アストラゼネカ 薬価収載を経て世界に先駆けてイレッサ®発売

アストラゼネカ株式会社(本社:大阪市北区、代表取締役社長:マーティン・ライト)は、本日、薬価基準に収載と同時にイレッサ®(一般名: ゲフィチニブ、効能・効果: 手術不能又は再発非小細胞肺癌)を世界に先駆けて発売しました。当社は、イレッサ®の大きな医療上のニーズと患者、医師双方からの強い要請に対応するため、特定療養費制度にもとづき、7月中旬よりイレッサ®の供給をすでに開始しておりましたが、本日より保険適用されます。

イレッサ®(1日1回経口投与)は従来の抗がん剤とは異なる新しいタイプの分子標的治療剤の1つで、世界で最初に承認された選択的なEGFR-TKI(上皮成長因子受容体チロシンキナーゼ阻害剤)です。イレッサ®はがん治療の最前線を行く分子標的治療剤として非小細胞肺がん治療の選択肢を広げる薬剤であると期待されています。イレッサ®の最初の適応がん種は非小細胞肺がんですが、アストラゼネカは世界中で適応拡大の開発をおこなっており、現在、頭頸部がん、大腸がん、乳がんを含むさまざまな固形がんの第2相臨床試験を実施中です。

日本における申請は世界中の約400人の患者を対象にした2つの第II相臨床試験のデータにもとづいておこなわれました。このデータは化学療法による前治療で効果が認められなかった進行非小細胞肺がん患者において、イレッサ1日1回250mg単剤投与にて腫瘍の縮小あるいは病勢安定をもたらし、疾患に伴う自覚症状の改善が見られたというものです。

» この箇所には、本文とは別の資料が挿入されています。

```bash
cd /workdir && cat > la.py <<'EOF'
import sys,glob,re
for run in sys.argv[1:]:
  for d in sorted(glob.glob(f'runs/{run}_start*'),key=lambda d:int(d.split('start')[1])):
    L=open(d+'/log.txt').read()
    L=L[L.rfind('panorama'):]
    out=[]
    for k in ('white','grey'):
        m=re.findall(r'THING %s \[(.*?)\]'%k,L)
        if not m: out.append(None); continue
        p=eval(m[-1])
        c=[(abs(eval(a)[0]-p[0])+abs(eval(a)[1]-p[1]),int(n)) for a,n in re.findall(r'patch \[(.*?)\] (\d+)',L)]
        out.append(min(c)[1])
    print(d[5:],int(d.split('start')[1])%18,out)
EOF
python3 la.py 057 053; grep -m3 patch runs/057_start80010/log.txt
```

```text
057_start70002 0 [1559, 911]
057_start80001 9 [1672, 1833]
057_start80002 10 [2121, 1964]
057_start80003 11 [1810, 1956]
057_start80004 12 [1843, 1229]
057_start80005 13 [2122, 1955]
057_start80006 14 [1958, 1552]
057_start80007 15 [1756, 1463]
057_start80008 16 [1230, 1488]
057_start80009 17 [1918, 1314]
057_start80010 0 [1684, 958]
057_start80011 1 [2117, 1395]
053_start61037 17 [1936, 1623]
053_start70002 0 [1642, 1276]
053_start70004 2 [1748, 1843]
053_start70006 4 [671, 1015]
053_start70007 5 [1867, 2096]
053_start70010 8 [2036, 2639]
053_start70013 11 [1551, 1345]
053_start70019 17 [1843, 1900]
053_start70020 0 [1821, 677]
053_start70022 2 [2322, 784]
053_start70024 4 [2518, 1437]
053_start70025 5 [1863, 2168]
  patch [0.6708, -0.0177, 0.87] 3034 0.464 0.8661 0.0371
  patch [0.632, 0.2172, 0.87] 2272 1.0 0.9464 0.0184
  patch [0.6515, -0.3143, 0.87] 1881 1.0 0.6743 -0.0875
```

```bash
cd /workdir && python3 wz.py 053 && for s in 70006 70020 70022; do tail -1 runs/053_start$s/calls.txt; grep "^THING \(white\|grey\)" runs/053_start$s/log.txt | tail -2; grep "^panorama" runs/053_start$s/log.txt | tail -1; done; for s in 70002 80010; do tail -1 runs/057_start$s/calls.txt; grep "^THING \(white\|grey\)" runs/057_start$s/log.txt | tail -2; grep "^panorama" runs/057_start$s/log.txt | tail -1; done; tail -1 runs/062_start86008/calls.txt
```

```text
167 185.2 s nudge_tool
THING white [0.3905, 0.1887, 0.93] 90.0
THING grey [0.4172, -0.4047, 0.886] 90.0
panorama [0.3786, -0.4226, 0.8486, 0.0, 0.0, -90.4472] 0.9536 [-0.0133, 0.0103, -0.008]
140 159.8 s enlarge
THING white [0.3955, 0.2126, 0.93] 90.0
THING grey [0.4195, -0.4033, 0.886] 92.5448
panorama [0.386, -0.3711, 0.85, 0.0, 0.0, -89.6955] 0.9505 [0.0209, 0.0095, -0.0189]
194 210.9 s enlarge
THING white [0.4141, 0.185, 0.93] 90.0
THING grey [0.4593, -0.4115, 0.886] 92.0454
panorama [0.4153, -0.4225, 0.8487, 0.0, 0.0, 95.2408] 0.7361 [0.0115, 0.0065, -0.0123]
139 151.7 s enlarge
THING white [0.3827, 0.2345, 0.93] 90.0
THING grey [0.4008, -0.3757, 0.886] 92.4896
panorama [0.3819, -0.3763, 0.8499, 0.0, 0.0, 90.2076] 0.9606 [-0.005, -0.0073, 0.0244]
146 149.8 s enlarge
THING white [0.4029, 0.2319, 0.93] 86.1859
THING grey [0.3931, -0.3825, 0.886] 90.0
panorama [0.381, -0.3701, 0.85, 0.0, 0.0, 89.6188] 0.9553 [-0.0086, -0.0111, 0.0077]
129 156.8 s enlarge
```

がんによる死亡は年々増える一方で、1981年以降、21年連続で日本人の死因の第1位です。2001年には30万586人が、がんで死亡しています(全死亡者数は97万313人)。 また、肺がんは1998年からがんによる死因のトップとなり、2001年にはおよそ5万5千人が肺がんで死亡しており、今後も増え続けると予想されます。

アストラゼネカは、イレッサ®が非小細胞肺がん患者さんに症状改善や病勢安定をもたらし、QOLの向上に貢献できると確信しております。

表1

製品特性
進行非小細胞肺癌患者(化学療法による既治療例)におけるイレッサ®の特性

1. はじめてのEGFRチロシンキナーゼ阻害剤(EGFR-TKI)
2. 病勢コントロール*率は54.4%(56/103例)、奏効率は18.4%(19/103例)※1
*:disease control(CR+PR+SD)
3. 自覚症状改善率は40.3%(27/67例)で、症状改善までの期間は8日(中央値)※1
4. 1日1回1錠の経口投与
5. 第II相国際共同臨床試験での日本人における副作用発現率は98.0%(50/51例)※1
主な副作用は、発疹32例(62.7 %)、下痢25例(49.0 %)、そう痒症25例(49.0 %)、皮膚乾燥17例(33.3 %)等でした。(承認時)第II相国際共同臨床試験での外国人における副作用発現率は73.1%(38/52例)※1
主な副作用は、発疹16例(30.8 %)、下痢16例(30.8 %)、皮膚乾燥11例(21.2 %)、ざ瘡9例(17.3 %)等でした。(承認時)米国第II相臨床試験での副作用発現率は72.5%(74/102例)※2
主な副作用は、下痢49例(48.0%)、発疹44例(43.1%)、ざ瘡25例(24.5%)、皮膚乾燥13例(12.7%)等でした。

重大な副作用として、重度の下痢、脱水を伴う下痢、中毒性表皮壊死融解症※3、多形紅斑※3、肝機能障害、間質性肺炎があらわれることがあります。